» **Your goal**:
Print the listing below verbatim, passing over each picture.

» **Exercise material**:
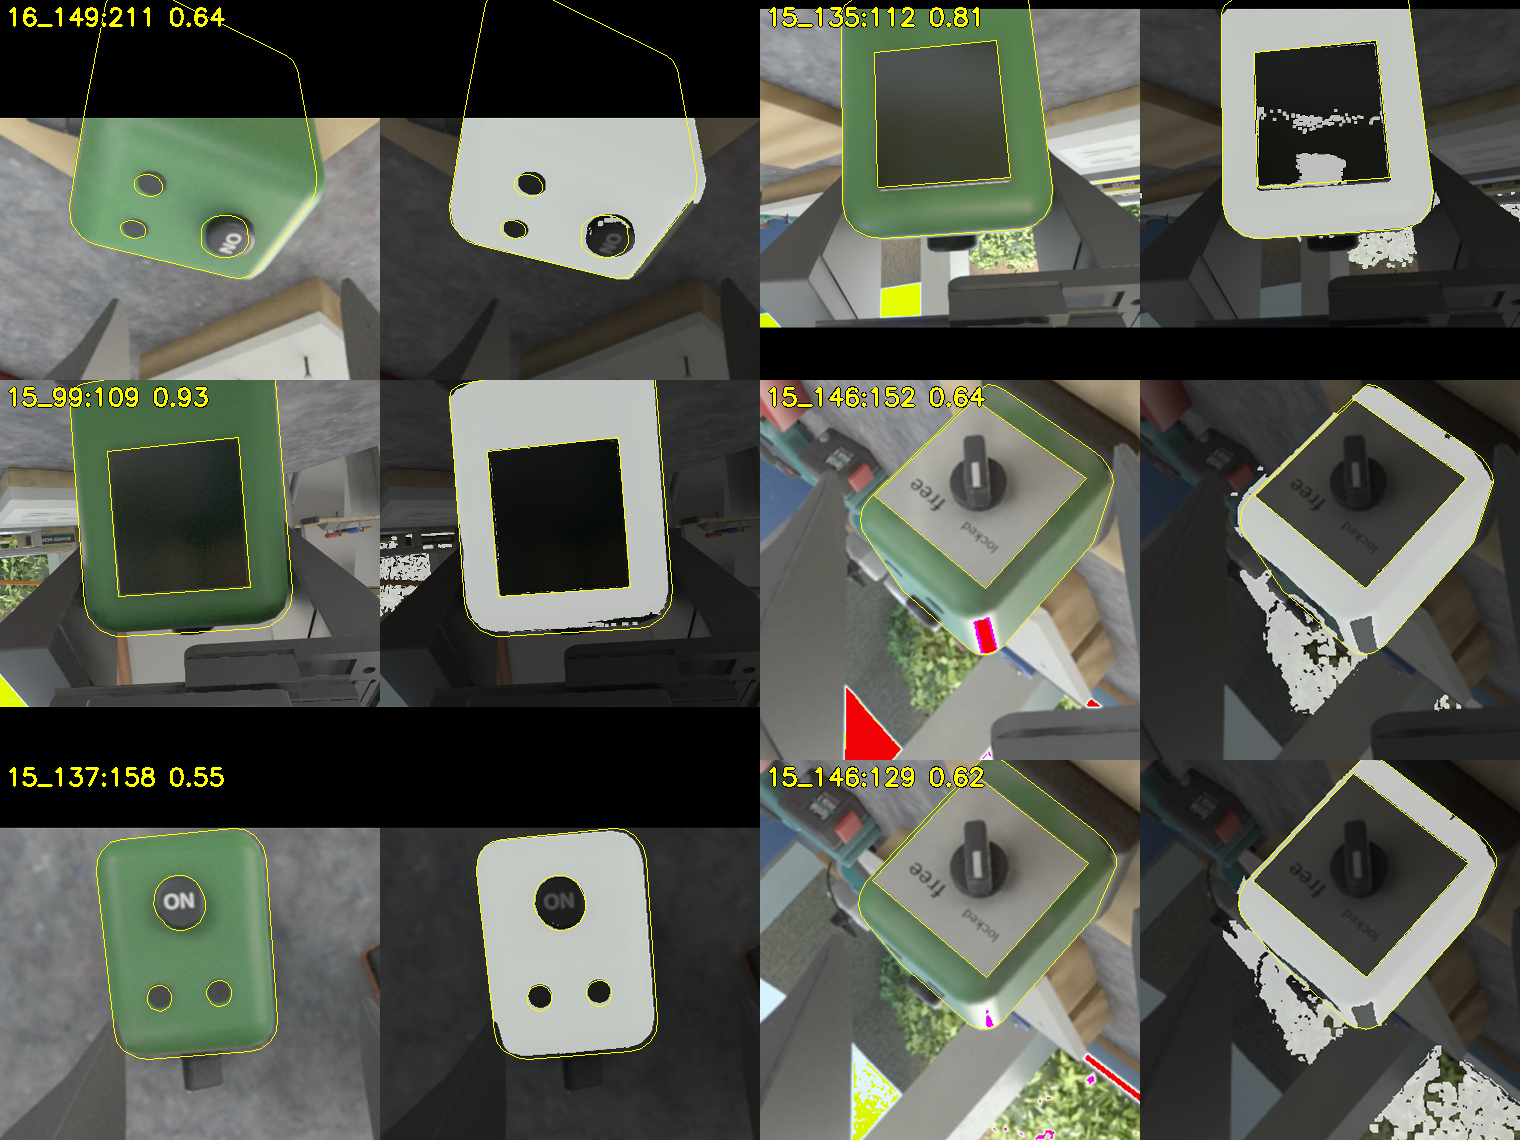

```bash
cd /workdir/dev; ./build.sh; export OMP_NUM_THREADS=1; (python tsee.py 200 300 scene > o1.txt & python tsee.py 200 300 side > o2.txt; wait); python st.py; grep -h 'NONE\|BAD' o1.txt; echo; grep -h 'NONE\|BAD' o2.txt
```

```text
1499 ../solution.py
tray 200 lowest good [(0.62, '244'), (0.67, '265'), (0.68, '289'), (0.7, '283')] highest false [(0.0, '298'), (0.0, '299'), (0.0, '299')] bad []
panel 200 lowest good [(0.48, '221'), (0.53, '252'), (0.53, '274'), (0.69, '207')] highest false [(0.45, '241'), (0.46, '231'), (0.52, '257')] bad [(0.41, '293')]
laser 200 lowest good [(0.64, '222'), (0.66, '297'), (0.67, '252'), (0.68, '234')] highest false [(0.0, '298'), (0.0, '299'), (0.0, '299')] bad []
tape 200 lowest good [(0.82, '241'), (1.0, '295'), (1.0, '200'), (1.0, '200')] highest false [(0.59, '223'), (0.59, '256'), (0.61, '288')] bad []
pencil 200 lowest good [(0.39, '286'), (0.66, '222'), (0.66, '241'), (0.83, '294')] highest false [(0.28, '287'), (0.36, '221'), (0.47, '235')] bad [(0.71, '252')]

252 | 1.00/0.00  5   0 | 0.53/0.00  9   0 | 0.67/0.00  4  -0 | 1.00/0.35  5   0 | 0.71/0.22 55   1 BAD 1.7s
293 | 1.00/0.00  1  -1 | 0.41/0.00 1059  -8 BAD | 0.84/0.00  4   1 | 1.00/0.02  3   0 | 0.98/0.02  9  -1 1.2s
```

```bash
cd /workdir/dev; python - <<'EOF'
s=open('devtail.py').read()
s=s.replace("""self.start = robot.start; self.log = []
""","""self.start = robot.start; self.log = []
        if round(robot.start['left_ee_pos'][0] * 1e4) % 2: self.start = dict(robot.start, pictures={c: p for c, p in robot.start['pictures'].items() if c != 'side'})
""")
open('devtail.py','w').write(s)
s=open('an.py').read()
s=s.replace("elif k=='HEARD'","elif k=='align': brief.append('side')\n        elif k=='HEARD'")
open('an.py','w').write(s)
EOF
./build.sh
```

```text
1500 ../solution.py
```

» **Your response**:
```bash
cd /workdir/dev; ./build.sh; export OMP_NUM_THREADS=1; (python tsee.py 200 300 scene > o1.txt & python tsee.py 200 300 side > o2.txt; wait); python st.py; grep -h 'NONE\|BAD' o1.txt; echo; grep -h 'NONE\|BAD' o2.txt
```

```text
1499 ../solution.py
tray 200 lowest good [(0.62, '244'), (0.67, '265'), (0.68, '289'), (0.7, '283')] highest false [(0.0, '298'), (0.0, '299'), (0.0, '299')] bad []
panel 200 lowest good [(0.48, '221'), (0.53, '252'), (0.53, '274'), (0.69, '207')] highest false [(0.45, '241'), (0.46, '231'), (0.52, '257')] bad [(0.41, '293')]
laser 200 lowest good [(0.64, '222'), (0.66, '297'), (0.67, '252'), (0.68, '234')] highest false [(0.0, '298'), (0.0, '299'), (0.0, '299')] bad []
tape 200 lowest good [(0.82, '241'), (1.0, '295'), (1.0, '200'), (1.0, '200')] highest false [(0.59, '223'), (0.59, '256'), (0.61, '288')] bad []
pencil 200 lowest good [(0.39, '286'), (0.66, '222'), (0.66, '241'), (0.83, '294')] highest false [(0.28, '287'), (0.36, '221'), (0.47, '235')] bad [(0.71, '252')]

252 | 1.00/0.00  5   0 | 0.53/0.00  9   0 | 0.67/0.00  4  -0 | 1.00/0.35  5   0 | 0.71/0.22 55   1 BAD 1.7s
293 | 1.00/0.00  1  -1 | 0.41/0.00 1059  -8 BAD | 0.84/0.00  4   1 | 1.00/0.02  3   0 | 0.98/0.02  9  -1 1.2s
```

```bash
cd /workdir/dev; python - <<'EOF'
s=open('devtail.py').read()
s=s.replace("""self.start = robot.start; self.log = []
""","""self.start = robot.start; self.log = []
        if round(robot.start['left_ee_pos'][0] * 1e4) % 2: self.start = dict(robot.start, pictures={c: p for c, p in robot.start['pictures'].items() if c != 'side'})
""")
open('devtail.py','w').write(s)
s=open('an.py').read()
s=s.replace("elif k=='HEARD'","elif k=='align': brief.append('side')\n        elif k=='HEARD'")
open('an.py','w').write(s)
EOF
./build.sh
```

```text
1500 ../solution.py
```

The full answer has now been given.